Сидельников: - Сказал бы я тебе, сука. Сказал бы я тебе.
ЗТМ.
Дизелятник. Кабинет начальника. За столом сидит толстый полковник. Перед ним стоит мама Сидельникова.
Мама: - Что ж вы делаете, люди вы или нет? Ведь он же уже отслужил свое, он же больной! Не отправляйте, пожалуйста, не отправляйте! Сволочи, сволочи!
Полковник: - Успокойся, мать! Успокойся! Он сам подписал рапорт. Вот: "Согласен служить в любой точке России!" Успокойся, мать, кому-то надо служить.
Мать: - Что ж вы то не служите! Сволочи...
Она сидит с Сидельниковым на лавочке в комнате для посетителей.
Мать: - На. Здесь сигареты, яблоки, шоколад. Твой любимый.
Сидельников берет сигареты, закуривает.
Мать: - Зачем ты подписал?
Сидельников: - Они не говорили, что обратно. Я думал, они имеют в виду Камчатку или Сибирь.
Сидят молча.
Сидельников: - У тебя деньги есть?
Мать: - Я займу. Сколько надо?
Сидельников: - Не знаю. Миллиона два, наверное. Есть тут один писарь, через него можно откупиться.
ЗТМ.
Сидельников спит в поезде на полке, накрывшись кителем. Поезд останавливается. Сидельников вскакивает, спрыгивает вниз, начинает быстро одеваться.
Сидельников: - Что, Прохладный? Это Прохладный?
Проводница: - До Прохладного далеко еще. Спи.

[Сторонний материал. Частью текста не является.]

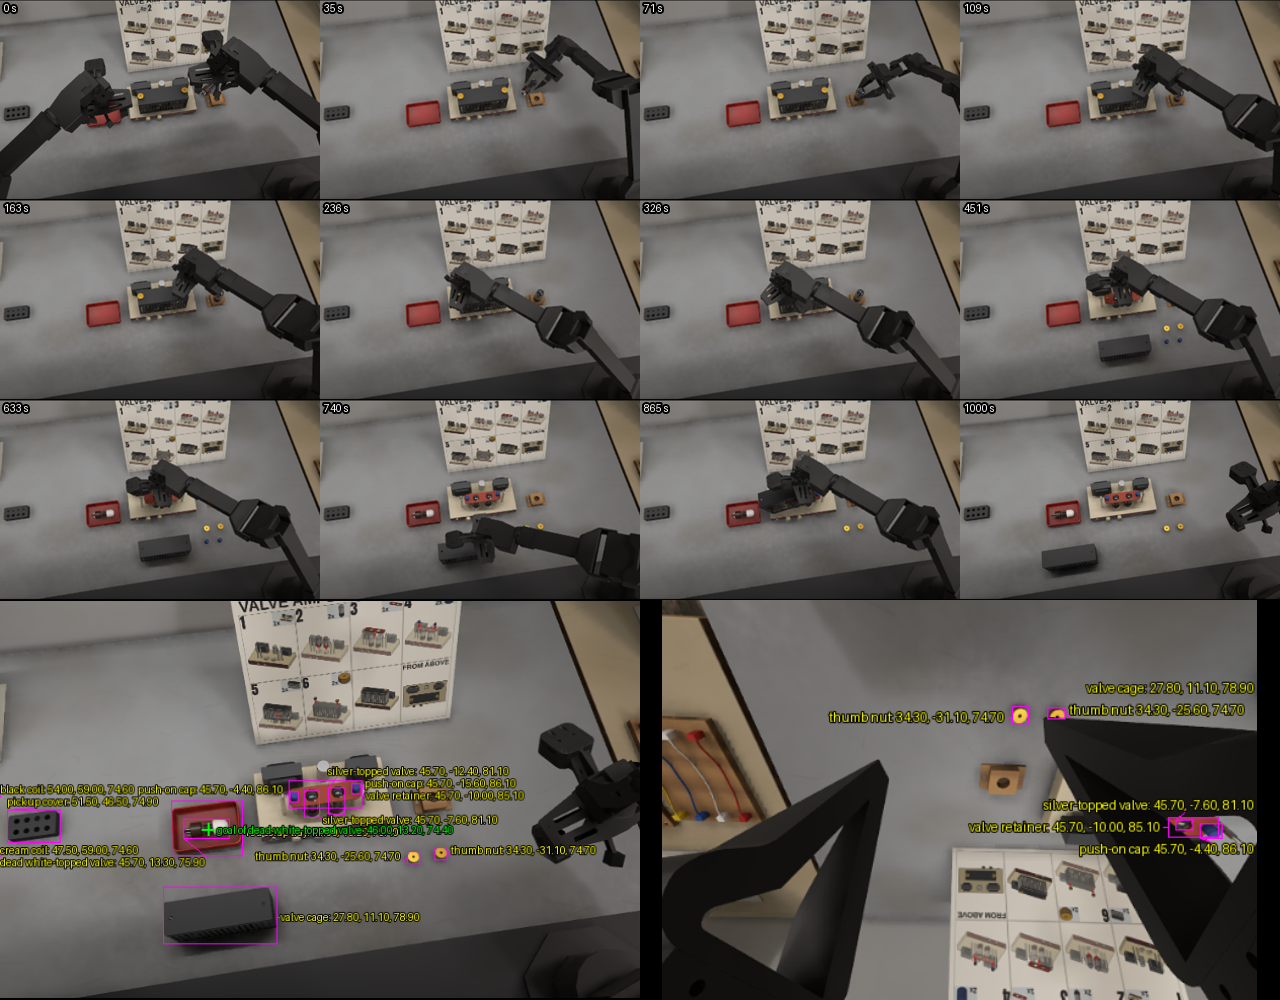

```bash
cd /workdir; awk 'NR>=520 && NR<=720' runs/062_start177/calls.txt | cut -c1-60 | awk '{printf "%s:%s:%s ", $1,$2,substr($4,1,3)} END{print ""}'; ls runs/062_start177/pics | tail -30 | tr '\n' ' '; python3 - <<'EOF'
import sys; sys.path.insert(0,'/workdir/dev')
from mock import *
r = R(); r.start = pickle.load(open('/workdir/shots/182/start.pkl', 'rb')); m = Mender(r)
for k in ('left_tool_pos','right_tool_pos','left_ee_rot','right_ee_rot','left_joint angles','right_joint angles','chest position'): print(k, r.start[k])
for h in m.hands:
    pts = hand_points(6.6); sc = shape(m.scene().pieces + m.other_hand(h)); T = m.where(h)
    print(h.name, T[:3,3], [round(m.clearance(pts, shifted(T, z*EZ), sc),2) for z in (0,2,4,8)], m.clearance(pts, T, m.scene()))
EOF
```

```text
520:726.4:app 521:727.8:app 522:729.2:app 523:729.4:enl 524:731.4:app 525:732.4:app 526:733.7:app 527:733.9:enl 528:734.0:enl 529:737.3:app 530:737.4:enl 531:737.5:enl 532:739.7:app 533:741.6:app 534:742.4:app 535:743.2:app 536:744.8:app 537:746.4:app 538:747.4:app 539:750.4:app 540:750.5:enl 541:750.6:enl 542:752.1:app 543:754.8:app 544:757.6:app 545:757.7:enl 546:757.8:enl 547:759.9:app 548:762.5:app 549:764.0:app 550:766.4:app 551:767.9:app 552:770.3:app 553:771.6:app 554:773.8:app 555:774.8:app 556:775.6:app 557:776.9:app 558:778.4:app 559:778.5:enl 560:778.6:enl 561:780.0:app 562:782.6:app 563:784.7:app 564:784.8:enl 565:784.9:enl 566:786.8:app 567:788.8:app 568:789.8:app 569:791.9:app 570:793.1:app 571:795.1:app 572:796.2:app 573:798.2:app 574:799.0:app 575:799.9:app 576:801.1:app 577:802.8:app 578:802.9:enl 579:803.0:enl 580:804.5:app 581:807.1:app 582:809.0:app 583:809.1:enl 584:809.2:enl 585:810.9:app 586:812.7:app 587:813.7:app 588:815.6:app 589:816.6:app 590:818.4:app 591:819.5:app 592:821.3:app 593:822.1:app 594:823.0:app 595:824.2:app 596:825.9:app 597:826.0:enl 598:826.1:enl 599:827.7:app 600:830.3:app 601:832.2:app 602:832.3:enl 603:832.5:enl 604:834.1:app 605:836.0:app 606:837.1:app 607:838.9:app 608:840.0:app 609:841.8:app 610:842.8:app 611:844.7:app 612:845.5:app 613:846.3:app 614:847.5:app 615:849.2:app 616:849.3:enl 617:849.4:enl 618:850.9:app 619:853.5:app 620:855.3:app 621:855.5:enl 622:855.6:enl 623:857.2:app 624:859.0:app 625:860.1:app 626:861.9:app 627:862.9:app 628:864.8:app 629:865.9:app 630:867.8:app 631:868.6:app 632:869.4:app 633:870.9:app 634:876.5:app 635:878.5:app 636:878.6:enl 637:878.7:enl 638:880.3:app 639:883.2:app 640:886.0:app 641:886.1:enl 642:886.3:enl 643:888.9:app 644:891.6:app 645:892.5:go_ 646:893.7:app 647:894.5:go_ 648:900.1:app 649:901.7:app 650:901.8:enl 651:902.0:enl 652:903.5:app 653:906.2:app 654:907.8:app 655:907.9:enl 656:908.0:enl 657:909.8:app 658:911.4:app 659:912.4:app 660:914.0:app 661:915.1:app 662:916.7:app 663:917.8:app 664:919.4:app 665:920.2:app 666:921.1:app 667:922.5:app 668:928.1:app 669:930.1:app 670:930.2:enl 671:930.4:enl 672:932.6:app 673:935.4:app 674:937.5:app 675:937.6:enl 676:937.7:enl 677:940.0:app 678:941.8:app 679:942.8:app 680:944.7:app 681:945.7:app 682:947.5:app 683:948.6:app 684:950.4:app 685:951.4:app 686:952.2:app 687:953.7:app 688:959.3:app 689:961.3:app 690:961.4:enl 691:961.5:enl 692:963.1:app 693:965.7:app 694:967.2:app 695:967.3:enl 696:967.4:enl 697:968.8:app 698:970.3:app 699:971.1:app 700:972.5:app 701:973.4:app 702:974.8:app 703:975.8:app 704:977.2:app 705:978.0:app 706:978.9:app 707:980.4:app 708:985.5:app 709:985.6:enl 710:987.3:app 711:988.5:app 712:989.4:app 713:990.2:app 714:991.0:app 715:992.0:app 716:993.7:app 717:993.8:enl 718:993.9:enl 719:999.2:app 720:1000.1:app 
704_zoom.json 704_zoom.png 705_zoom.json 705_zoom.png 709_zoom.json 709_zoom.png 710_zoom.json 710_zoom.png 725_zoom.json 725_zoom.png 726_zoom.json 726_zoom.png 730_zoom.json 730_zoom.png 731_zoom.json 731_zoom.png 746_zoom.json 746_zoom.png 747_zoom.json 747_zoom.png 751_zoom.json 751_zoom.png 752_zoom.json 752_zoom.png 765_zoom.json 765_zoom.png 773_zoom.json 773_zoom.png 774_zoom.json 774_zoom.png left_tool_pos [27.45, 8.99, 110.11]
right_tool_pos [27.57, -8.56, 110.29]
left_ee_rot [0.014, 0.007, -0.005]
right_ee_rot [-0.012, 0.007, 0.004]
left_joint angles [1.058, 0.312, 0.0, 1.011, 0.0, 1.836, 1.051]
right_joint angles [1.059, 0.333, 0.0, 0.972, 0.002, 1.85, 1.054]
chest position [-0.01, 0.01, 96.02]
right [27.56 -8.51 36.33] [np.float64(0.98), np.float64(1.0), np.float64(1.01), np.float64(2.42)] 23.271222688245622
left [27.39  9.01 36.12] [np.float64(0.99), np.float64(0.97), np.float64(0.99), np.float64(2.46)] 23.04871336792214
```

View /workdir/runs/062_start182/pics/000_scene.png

Сидельников выходит на улицу покурить. Вечер. Большое красное солнце висит низко над горизонтом. На платформе курит пограничник, смотрит на солнце. Сидельников подходит к нему.
Сидельников: - Дай прикурить, братишка.
Погранец: - Второй раз страшнее. Не замечал? Второй раз на войну ехать всегда страшнее. Даже страшнее чем третий. Я знаю.
Сидельников: - Тебе сколько осталось?
Погранец: - Месяц. Я увольняться еду.
Проводница выходит в тамбур, становится над ними. Втроем они смотрят на солнце.
За кадром: Я хорошо помню, как мы стояли на этой платформе в незнакомом городе с незнакомым пограничником, и курили. Пустой низкий перрон, торговки рыбой и пирожками, несколько газетных ларьков. Мы стояли и курили около вагона, который вез нас на войну. И всем опять наплевать на это. Мы ехали умирать, а люди проходили мимо и торговали газетами и рыбой, как будто так и надо.
Жара. Пыль. Липкие руки и грязь на босых ногах.
Мы курили, а над нами молча стояла осетинка-проводница и тоже смотрела на этот перрон. Она тоже ехала на войну. Все время молчала. Что-то у неё там произошло, какое-то горе, кого-то убили. Единственная родственная душа.
И этот пограничник. У него было ранение лица - граната взорвалась рядом с его головой - скорее всего, граната - и все лицо у него было испещрено пороховыми оспинами, а щека разворочена осколком. Я видел его всего десять минут, но запомнил на всю жизнь. Нам было так плохо тогда. Всего девятнадцать лет, а нам было уже так плохо.
И солнце. Огромное красное солнце над горизонтом, оно садилось, и казалось, что это был последний день нашей жизни. Вместе с солнцем уходила и жизнь и стоять и смотреть как она скрывается за горизонтом было невыносимо.
ЗТМ.
Чечня. Зима. Бэтэр едет через нефтезавод, нефтяные танки пробиты снарядами и испещрены осколками, в канаве валяется сгоревшая бэха без башни.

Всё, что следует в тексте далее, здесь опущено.